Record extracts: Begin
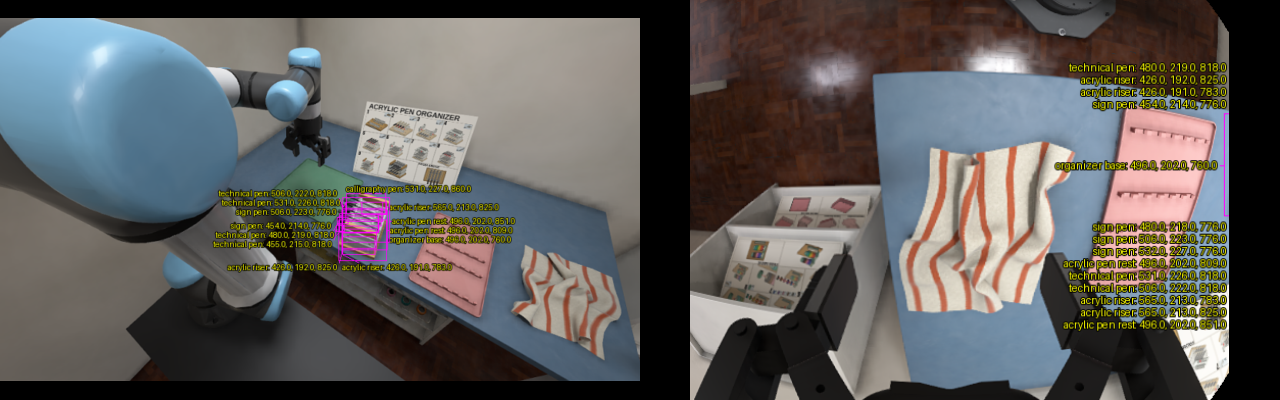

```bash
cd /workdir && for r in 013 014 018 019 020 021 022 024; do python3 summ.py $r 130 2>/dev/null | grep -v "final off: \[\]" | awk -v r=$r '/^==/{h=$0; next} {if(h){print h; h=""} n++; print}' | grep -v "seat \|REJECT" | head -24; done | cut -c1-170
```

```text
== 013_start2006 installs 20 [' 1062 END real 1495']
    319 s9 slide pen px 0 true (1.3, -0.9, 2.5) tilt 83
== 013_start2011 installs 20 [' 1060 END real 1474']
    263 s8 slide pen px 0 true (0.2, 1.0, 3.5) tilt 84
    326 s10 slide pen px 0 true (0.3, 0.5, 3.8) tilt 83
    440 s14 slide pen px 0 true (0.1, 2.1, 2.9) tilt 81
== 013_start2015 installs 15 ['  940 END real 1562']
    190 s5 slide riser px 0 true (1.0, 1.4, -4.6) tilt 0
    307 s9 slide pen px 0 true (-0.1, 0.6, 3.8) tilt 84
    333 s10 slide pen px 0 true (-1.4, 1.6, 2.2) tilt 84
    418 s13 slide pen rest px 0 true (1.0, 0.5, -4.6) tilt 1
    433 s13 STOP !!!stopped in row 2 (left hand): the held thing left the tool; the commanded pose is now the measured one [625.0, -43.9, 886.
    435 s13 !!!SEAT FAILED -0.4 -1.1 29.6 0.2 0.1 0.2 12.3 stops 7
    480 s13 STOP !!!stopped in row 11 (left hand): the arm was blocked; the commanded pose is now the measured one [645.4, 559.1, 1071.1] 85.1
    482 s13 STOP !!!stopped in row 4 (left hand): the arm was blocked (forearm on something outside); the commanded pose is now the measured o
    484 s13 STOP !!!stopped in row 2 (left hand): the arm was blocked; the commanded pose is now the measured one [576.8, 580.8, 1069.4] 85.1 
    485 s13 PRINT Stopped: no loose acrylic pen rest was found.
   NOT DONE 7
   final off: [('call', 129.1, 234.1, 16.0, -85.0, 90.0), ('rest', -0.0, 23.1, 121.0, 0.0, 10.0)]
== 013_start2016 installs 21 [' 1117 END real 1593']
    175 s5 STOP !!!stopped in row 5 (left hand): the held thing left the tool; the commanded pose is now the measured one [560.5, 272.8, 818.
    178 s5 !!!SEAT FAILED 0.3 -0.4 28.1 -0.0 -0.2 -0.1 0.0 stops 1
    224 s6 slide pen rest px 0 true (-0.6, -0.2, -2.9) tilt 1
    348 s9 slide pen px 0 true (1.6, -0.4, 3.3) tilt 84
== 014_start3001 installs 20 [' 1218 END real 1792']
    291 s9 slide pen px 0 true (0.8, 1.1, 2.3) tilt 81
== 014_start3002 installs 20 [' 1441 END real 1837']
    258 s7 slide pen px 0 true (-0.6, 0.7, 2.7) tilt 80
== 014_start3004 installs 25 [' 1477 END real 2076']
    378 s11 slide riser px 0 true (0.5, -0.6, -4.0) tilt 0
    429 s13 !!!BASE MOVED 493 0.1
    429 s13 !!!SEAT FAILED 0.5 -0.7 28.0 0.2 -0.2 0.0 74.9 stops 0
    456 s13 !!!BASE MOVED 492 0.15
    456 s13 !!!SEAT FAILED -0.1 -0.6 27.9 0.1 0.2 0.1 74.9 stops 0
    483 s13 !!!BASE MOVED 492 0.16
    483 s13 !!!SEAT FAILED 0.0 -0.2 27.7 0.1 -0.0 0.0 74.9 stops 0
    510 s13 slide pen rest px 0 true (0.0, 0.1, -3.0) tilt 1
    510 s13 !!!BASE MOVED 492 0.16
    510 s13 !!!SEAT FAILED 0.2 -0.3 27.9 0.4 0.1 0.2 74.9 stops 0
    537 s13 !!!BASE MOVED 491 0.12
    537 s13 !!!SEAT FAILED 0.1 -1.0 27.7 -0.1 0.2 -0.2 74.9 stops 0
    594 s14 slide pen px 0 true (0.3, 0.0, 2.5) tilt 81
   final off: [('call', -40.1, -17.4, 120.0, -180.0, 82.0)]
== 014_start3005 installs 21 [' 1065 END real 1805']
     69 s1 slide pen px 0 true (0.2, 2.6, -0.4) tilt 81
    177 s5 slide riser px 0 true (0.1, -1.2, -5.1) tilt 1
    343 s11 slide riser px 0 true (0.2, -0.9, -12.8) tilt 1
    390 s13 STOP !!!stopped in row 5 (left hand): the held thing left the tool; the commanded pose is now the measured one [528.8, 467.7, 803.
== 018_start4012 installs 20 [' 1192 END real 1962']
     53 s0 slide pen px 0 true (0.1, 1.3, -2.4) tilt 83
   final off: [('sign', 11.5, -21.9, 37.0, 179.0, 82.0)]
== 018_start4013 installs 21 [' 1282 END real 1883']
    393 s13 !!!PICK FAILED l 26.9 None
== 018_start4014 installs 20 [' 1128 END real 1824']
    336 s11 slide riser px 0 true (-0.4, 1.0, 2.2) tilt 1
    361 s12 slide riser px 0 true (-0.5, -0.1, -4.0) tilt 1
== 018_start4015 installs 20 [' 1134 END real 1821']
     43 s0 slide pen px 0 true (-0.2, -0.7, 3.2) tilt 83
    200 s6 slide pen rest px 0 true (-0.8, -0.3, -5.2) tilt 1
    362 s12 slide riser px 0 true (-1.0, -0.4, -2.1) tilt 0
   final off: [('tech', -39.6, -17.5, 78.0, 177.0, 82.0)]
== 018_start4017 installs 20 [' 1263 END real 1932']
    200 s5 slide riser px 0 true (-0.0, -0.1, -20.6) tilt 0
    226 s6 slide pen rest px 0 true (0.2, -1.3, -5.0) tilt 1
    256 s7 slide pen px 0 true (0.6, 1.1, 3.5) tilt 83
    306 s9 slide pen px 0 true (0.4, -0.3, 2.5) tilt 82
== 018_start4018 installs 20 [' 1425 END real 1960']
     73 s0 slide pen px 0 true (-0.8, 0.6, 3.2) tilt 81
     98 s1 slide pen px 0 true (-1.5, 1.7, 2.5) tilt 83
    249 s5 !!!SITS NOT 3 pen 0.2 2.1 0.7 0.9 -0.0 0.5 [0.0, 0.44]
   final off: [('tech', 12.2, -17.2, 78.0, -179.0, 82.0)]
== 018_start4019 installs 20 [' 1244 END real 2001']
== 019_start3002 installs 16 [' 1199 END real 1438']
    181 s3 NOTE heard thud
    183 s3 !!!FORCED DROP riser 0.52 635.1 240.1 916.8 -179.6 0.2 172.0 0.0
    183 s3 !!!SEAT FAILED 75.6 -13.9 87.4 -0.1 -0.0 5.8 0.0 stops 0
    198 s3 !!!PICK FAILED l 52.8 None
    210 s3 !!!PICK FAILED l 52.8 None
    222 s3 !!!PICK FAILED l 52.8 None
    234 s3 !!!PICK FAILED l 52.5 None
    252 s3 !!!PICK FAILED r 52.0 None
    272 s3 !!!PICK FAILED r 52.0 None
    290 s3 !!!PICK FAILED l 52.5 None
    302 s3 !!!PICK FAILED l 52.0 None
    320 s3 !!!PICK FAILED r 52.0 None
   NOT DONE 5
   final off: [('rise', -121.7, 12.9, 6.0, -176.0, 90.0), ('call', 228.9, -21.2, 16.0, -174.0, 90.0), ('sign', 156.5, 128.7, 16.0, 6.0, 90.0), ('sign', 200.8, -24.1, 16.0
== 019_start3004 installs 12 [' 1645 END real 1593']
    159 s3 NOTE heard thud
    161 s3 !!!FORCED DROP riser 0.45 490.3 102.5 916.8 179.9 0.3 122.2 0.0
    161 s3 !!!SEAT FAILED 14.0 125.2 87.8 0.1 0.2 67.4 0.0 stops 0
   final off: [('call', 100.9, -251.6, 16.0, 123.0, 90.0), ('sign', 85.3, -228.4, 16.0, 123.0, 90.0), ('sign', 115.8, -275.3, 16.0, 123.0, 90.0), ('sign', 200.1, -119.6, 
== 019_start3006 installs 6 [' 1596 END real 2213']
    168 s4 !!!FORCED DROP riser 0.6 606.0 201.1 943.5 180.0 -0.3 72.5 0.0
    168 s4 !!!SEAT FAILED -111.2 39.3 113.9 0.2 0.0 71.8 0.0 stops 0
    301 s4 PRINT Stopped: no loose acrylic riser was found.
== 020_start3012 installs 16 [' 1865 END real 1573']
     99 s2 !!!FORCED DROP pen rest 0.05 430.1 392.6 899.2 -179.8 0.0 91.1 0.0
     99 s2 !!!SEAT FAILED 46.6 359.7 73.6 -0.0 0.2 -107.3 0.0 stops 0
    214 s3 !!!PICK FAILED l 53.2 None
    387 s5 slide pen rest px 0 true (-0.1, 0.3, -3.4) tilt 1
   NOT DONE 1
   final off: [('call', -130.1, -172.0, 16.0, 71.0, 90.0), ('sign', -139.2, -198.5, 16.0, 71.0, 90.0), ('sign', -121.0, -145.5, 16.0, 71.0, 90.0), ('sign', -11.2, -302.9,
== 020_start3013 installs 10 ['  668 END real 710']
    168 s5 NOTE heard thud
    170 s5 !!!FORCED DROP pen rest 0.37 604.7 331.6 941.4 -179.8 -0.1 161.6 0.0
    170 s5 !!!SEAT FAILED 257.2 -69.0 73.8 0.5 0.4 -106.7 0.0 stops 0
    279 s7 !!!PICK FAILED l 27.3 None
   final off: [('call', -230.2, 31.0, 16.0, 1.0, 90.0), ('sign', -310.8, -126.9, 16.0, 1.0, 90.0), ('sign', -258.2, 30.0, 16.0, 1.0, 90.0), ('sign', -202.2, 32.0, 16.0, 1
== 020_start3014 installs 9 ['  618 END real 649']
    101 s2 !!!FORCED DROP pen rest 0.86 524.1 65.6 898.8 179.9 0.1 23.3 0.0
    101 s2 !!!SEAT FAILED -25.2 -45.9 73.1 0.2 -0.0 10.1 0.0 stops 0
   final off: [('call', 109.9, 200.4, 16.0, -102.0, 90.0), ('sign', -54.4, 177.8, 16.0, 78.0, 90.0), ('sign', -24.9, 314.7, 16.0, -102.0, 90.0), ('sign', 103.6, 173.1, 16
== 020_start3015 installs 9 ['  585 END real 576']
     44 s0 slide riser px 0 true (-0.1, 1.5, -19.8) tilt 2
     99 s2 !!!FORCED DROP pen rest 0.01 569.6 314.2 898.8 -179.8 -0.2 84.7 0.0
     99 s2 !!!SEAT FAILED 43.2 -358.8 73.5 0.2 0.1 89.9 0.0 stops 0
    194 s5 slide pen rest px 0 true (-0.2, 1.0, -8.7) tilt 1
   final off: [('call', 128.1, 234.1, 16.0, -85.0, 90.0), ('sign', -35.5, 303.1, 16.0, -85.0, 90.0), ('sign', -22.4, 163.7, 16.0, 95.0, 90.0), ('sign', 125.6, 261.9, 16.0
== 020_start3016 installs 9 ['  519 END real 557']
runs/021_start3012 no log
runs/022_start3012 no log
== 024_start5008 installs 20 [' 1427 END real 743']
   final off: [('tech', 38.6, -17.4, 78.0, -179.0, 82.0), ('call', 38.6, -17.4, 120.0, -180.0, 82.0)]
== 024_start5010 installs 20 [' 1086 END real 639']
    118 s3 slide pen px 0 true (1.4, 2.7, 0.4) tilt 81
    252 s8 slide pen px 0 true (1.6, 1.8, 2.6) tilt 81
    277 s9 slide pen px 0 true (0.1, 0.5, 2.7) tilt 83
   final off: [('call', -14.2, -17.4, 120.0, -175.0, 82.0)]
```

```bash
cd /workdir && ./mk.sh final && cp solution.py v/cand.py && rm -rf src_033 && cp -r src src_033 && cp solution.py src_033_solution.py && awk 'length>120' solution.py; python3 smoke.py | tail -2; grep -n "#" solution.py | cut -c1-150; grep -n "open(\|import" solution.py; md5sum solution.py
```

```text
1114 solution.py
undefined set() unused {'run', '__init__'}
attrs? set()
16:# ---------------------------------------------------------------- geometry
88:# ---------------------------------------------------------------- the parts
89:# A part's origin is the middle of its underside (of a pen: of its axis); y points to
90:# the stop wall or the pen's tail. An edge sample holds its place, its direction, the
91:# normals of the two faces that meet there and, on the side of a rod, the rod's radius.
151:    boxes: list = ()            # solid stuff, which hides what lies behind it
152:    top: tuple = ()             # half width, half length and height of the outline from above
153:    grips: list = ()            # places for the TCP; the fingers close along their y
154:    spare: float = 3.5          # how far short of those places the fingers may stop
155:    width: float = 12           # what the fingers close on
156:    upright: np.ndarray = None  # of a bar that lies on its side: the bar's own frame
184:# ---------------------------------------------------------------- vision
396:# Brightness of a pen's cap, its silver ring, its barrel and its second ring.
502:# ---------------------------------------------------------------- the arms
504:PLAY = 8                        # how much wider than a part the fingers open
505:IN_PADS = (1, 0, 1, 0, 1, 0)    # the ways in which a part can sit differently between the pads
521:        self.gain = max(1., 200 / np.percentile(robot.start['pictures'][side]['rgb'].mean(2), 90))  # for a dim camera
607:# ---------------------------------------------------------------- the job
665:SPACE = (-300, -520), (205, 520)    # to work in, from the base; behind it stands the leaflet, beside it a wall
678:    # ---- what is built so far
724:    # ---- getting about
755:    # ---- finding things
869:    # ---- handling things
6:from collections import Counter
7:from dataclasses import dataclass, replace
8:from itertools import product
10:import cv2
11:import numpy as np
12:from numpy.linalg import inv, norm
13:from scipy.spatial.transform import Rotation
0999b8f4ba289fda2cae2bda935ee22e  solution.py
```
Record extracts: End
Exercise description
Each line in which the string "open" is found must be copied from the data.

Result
cd /workdir && ./mk.sh final && cp solution.py v/cand.py && rm -rf src_033 && cp -r src src_033 && cp solution.py src_033_solution.py && awk 'length>120' solution.py; python3 smoke.py | tail -2; grep -n "#" solution.py | cut -c1-150; grep -n "open(\|import" solution.py; md5sum solution.py
504:PLAY = 8                        # how much wider than a part the fingers open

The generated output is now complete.